Segundo dados do Inep de 2017, apenas 46% dos educadores brasileiros possuem formação na área que lecionam. Esse fenômeno se dá pela pequena oferta e interesse por cursos como Filosofia e Sociologia e também pela alta evasão nas licenciaturas, muitas vezes motivada também pelos problemas com os cursos. "A maioria das práticas didáticas de Ensino Superior não são motivadoras. Como é que você quer que aquele aluno, que vai aprender, sim, por imitação, por vivências, também tenha depois, na sua sala de aula, a capacidade de criar um ambiente motivador?", questiona Gatti.

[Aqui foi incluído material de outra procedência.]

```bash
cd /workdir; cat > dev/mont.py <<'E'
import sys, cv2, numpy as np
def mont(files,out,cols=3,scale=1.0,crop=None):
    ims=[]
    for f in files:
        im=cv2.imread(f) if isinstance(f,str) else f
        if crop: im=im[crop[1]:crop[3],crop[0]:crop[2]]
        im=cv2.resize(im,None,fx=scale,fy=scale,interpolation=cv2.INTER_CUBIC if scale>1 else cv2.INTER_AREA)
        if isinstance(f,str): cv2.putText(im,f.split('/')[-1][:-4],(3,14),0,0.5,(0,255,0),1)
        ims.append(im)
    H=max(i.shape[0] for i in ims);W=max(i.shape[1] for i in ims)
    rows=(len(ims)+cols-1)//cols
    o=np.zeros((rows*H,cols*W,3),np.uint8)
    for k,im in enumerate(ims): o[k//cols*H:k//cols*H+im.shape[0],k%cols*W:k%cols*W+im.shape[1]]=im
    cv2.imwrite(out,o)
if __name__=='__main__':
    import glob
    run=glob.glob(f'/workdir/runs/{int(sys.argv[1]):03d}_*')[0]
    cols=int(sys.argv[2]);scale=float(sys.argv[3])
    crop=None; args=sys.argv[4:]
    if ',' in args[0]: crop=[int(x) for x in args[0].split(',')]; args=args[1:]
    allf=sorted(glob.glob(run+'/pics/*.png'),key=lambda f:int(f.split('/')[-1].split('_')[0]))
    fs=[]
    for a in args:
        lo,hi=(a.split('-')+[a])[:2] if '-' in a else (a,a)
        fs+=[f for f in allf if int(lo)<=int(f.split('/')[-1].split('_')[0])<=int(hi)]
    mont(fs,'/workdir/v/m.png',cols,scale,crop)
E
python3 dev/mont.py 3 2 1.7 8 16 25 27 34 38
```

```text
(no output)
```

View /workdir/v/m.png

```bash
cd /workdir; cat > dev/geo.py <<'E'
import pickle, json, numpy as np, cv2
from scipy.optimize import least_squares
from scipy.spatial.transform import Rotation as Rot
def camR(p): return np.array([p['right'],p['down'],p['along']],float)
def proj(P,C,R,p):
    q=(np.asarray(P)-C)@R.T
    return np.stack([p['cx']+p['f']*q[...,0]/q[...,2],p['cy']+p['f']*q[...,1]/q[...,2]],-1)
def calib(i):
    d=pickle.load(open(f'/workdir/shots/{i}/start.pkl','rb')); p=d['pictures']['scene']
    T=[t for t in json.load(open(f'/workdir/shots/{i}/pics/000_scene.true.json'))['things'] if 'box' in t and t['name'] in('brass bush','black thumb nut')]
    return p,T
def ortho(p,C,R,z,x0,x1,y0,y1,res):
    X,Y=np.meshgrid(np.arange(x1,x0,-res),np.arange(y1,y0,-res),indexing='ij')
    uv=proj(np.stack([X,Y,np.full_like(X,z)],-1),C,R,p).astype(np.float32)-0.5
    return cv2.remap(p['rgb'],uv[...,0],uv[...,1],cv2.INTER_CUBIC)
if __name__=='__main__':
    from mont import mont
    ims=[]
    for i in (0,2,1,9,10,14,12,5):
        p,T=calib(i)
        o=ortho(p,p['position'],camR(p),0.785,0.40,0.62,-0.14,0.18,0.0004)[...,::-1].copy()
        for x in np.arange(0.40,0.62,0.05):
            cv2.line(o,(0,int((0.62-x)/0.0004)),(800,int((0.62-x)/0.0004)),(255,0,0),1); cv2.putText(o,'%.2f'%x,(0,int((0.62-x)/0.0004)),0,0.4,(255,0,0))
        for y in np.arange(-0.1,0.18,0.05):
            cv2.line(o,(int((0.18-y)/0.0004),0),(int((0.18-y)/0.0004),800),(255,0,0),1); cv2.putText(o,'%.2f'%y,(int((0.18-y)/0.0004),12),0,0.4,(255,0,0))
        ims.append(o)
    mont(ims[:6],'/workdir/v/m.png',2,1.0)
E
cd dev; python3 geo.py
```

Mesmo quando a formação inicial é a definida pela lei, a responsabilidade por superar as deficiências recai sobre as iniciativas de formação continuada. Um exemplo são grandes iniciativas como o Pacto Nacional pela Alfabetização na Idade Certa (Pnaic), do Governo Federal, e o programa Ler e Escrever, do estado de São Paulo, que tratam de como professores dos anos iniciais do Ensino Fundamental podem ensinar leitura e escrita. "Pelas diretrizes curriculares nacionais de 2006, isso é missão dos cursos de pedagogia", afirma a professora.

A questão dos estágios

Outro aspecto problemático dos atuais cursos de formação de professores está na maneira como os estágios obrigatórios estão desenhados. Dentro do atual modelo, eles podem ser distribuídos em diversas disciplinas e serem baseados apenas em observações. "A lei de estágio é muito boa. As engenharias, a arquitetura, a usam bem. Por que na Educação é falado pro aluno: 'Olha, vai lá na escola, fala com alguém, e traz um relatório' que ninguém lê na maioria dos casos?", questiona Gatti.

Quem é Bernardete Gatti

É diretora vice-presidente da Fundação Carlos Chagas (FCC), responsável pelo setor de pesquisas e educação. Membro do Conselho Estadual de Educação de São Paulo. Foi consultora da UNESCO e produziu pesquisas e livros sobre a formação de professores no Brasil. Foi professora da Faculdade de Educação da USP e da Pontifícia Universidade Católica de São Paulo (PUC-SP).

As novas diretrizes para os cursos de licenciatura aumentam a carga horária de estágio para 400 horas. Para a palestrante, essas horam deveriam ser distribuídas ao longo do curso e articuladas às atividades de aprendizagem na universidade e a um projeto consolidado dentro da escola.

Alguns modelos inovadores já existem pelo país. É o caso das licenciaturas oferecidas pela Unesp de Rio Claro, no interior paulista. "Todo o estágio é baseado na ideia da interação intergeracional", explica Gatti. Estudantes de pedagogia são acompanhados pelos professores na escola onde realizam o estágio e tem um acompanhamento próximo dos docentes do Ensino Superior. Já na região de São Claro, a diretoria de ensino articula o trabalho junto às universidades locais. "Eles fazem uma programação de estágio, segundo alguns critérios, e com projeto para cada aluno. O professor que vai receber o aluno, no ano seguinte, já está preparado para recebê-lo e já sabe qual é a programação. Os coordenadores pedagógicos das escolas acompanham o estágio, e os professores da universidade vão uma vez por mês até elas", conta.